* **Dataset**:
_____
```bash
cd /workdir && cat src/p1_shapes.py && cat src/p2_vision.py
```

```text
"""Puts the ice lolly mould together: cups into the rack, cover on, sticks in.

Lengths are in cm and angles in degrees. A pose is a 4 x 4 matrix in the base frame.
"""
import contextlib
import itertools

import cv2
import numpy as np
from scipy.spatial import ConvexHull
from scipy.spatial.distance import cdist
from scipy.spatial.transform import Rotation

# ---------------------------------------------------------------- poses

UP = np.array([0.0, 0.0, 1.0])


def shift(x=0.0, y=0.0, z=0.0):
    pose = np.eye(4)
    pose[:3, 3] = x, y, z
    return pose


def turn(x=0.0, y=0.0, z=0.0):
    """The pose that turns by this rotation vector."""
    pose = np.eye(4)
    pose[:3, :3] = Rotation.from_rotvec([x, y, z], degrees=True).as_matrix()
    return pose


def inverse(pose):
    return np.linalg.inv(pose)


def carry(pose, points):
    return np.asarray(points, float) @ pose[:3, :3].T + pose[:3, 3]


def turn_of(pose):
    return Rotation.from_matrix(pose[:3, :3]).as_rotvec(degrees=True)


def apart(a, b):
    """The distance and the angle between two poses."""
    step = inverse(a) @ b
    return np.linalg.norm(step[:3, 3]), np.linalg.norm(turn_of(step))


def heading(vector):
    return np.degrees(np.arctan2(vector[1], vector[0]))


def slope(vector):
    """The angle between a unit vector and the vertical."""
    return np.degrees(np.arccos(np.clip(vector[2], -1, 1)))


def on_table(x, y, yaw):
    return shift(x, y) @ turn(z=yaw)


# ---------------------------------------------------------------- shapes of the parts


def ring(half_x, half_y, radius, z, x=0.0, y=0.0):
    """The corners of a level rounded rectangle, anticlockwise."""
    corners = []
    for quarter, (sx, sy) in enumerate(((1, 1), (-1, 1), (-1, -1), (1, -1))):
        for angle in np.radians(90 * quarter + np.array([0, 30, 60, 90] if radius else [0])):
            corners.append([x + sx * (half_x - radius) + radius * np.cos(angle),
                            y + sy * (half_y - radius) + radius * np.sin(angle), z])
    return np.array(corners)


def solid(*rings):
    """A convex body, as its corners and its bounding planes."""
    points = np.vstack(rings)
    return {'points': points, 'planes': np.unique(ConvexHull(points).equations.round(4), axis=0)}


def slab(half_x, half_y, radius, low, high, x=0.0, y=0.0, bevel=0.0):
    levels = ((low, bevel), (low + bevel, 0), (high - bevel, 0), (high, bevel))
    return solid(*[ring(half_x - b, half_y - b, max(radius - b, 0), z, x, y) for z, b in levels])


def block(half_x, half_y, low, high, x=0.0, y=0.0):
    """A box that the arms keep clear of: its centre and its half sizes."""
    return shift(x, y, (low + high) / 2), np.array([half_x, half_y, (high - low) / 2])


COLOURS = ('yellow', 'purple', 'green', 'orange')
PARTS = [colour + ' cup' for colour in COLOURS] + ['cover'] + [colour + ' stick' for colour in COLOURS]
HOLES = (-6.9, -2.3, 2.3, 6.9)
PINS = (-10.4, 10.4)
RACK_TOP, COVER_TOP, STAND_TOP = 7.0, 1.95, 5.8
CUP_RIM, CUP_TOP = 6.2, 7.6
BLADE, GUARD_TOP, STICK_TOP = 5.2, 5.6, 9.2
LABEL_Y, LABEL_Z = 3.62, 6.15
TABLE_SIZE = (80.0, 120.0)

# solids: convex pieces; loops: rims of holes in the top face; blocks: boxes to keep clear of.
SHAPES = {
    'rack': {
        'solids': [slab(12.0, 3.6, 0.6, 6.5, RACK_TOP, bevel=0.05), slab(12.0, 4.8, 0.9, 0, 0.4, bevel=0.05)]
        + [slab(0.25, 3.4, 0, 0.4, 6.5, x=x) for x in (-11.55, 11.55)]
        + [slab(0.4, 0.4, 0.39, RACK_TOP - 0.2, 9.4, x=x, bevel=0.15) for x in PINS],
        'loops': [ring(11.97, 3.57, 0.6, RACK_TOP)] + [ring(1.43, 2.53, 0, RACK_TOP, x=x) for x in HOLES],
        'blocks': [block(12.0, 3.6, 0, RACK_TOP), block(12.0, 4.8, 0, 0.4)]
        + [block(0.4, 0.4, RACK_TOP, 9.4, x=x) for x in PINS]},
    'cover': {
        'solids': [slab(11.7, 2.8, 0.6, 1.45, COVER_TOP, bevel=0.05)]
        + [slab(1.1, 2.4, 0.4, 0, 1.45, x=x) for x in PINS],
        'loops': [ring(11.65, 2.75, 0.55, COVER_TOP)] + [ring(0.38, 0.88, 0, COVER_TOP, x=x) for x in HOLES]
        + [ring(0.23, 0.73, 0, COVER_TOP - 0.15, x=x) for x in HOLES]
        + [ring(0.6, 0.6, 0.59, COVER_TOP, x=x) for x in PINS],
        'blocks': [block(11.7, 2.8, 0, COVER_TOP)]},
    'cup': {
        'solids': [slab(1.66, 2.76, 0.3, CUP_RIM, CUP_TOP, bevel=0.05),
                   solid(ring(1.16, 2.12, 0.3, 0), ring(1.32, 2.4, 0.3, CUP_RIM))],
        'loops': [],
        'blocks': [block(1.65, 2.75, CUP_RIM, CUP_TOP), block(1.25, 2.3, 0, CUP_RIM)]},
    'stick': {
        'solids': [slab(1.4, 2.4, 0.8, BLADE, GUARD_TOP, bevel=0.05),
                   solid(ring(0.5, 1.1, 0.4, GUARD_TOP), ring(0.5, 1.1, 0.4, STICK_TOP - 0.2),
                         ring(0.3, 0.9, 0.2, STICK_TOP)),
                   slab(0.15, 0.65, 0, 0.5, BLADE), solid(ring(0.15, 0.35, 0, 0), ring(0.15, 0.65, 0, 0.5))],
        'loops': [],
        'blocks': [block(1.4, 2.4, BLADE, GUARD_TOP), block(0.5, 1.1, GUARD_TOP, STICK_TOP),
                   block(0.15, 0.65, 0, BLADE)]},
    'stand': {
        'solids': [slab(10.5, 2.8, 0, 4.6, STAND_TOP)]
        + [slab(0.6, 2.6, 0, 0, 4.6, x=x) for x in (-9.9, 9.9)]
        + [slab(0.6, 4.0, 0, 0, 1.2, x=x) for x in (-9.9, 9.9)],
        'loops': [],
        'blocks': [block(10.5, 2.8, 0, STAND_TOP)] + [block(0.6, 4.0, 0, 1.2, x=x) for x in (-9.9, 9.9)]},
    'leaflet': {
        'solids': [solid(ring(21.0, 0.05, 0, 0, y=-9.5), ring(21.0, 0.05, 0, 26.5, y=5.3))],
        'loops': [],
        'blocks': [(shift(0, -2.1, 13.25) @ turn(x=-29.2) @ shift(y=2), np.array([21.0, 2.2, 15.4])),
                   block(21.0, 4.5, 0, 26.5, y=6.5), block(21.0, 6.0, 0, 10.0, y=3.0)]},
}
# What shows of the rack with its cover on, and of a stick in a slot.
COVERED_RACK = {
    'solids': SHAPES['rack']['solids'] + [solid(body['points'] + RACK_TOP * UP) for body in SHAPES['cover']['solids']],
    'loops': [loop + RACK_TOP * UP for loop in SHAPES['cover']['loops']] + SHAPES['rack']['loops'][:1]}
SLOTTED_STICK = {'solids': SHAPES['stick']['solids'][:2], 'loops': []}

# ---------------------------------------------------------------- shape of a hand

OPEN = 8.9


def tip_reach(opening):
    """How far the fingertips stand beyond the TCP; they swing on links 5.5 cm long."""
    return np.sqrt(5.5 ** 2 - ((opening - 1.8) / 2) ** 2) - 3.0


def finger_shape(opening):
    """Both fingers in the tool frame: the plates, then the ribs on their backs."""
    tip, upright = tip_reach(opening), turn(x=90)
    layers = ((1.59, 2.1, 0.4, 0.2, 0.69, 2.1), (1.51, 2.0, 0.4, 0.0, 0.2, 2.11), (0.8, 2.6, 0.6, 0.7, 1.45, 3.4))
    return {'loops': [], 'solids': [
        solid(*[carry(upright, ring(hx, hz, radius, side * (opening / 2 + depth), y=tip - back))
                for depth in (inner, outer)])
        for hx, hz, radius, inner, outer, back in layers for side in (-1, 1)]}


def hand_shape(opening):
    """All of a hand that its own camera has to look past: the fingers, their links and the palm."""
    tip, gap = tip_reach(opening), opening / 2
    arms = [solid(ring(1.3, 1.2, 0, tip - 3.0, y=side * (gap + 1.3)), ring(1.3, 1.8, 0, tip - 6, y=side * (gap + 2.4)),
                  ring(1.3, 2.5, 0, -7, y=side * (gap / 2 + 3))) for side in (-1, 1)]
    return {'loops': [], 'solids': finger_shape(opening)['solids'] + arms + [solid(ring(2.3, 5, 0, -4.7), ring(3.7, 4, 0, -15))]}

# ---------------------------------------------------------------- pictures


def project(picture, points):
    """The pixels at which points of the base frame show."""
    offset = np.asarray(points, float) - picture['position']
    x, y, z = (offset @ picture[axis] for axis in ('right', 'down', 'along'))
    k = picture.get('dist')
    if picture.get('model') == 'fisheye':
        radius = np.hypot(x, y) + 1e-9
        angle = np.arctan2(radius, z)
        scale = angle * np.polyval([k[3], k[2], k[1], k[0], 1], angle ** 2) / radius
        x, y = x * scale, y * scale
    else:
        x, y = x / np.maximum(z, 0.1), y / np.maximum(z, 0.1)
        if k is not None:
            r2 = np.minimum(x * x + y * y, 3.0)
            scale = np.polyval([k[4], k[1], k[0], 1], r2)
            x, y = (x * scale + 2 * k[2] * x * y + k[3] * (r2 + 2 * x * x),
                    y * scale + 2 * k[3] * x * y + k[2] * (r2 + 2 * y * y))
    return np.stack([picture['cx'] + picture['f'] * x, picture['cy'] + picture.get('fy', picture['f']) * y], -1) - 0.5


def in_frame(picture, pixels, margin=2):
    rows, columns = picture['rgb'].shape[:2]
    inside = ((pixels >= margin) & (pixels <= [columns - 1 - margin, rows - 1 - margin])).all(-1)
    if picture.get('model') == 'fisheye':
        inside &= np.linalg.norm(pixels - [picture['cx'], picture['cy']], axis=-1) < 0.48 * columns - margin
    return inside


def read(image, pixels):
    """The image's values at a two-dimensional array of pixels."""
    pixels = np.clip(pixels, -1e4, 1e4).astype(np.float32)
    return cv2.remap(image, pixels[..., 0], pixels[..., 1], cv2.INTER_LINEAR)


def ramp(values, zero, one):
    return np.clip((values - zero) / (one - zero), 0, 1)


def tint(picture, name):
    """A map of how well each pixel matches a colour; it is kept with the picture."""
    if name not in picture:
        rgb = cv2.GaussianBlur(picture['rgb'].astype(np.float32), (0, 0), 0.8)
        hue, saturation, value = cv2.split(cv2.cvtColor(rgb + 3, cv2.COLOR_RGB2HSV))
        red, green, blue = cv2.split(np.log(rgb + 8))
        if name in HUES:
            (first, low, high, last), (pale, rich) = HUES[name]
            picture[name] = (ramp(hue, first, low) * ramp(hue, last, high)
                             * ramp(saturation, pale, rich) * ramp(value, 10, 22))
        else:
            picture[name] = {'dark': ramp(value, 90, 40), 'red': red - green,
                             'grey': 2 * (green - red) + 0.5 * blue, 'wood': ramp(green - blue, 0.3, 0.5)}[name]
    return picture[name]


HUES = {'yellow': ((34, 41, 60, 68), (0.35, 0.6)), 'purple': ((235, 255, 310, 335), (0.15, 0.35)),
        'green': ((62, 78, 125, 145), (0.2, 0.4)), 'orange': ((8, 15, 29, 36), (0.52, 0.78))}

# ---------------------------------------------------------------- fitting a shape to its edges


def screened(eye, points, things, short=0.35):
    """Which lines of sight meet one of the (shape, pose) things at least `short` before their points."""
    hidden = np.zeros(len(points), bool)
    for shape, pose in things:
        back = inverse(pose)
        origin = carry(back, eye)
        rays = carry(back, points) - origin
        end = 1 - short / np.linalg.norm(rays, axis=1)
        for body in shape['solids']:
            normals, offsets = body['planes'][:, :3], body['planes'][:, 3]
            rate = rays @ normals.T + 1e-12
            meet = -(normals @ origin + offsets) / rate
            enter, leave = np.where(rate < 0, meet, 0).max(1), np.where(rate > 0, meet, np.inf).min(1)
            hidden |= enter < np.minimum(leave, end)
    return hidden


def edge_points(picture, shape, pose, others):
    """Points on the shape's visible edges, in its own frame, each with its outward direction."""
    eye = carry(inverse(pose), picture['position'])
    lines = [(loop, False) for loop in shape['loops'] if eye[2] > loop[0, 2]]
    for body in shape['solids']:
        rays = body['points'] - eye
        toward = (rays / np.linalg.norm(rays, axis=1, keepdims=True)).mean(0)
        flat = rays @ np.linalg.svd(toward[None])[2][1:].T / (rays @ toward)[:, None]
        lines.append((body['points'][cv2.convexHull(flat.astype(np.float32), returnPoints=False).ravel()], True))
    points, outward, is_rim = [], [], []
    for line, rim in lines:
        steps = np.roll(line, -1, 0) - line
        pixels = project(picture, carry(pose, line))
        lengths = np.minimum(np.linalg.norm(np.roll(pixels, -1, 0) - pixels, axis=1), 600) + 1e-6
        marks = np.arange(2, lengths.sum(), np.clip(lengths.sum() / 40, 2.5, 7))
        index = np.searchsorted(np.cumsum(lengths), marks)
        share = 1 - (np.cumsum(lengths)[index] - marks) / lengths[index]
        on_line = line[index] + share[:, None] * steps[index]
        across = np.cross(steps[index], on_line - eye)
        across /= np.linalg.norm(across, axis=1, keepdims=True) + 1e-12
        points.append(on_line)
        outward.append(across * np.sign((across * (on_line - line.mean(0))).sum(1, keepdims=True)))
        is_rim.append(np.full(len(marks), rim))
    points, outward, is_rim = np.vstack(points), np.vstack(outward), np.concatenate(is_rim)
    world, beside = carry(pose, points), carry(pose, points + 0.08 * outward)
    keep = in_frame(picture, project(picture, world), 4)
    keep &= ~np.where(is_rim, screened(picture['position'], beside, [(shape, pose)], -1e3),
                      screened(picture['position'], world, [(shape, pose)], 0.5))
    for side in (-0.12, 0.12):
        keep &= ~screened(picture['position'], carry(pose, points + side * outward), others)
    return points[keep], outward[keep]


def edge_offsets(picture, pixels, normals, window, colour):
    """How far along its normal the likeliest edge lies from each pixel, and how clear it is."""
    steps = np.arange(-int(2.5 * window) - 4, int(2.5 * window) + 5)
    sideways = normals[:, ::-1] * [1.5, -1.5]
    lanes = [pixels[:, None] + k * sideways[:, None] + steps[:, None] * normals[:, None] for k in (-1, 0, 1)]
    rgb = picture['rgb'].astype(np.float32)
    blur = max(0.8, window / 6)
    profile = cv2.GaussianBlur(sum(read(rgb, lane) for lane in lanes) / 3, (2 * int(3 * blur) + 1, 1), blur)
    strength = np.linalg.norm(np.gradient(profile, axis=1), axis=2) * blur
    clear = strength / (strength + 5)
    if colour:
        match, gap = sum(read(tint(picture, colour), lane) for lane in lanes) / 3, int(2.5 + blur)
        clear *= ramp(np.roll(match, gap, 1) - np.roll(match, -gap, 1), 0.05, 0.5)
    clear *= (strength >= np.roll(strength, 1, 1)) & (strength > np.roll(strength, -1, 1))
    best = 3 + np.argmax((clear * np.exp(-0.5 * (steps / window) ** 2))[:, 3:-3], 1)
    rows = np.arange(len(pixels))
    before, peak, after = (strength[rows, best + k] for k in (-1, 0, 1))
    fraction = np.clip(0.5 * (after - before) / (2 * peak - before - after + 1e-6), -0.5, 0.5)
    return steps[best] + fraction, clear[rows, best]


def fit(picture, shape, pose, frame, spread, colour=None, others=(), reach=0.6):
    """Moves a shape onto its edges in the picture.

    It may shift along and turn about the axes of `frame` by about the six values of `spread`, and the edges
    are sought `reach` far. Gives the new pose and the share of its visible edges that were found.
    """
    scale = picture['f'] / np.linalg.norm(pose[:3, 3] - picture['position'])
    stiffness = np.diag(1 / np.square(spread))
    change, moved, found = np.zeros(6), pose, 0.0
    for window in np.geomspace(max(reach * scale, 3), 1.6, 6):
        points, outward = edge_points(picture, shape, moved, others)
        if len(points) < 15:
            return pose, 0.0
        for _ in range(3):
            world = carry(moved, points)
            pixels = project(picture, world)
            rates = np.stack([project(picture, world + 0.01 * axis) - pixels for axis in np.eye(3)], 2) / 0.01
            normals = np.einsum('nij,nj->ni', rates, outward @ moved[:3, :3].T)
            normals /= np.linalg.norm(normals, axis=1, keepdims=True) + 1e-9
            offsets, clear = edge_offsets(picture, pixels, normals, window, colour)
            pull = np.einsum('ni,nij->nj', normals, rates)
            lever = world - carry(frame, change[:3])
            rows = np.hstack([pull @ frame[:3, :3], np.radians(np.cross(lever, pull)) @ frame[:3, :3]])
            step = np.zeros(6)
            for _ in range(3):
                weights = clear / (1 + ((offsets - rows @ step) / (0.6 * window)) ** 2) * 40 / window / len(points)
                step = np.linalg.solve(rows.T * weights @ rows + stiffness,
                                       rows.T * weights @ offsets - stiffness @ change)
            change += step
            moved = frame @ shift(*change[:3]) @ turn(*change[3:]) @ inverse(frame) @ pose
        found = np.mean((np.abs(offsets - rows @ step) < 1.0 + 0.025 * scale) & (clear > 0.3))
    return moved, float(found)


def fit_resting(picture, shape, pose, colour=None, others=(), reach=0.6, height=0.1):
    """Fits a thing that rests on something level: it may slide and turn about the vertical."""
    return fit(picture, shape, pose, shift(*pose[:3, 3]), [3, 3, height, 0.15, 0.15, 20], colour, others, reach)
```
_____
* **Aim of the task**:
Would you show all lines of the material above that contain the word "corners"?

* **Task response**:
    """The corners of a level rounded rectangle, anticlockwise."""
    corners = []
            corners.append([x + sx * (half_x - radius) + radius * np.cos(angle),
    return np.array(corners)
    """A convex body, as its corners and its bounding planes."""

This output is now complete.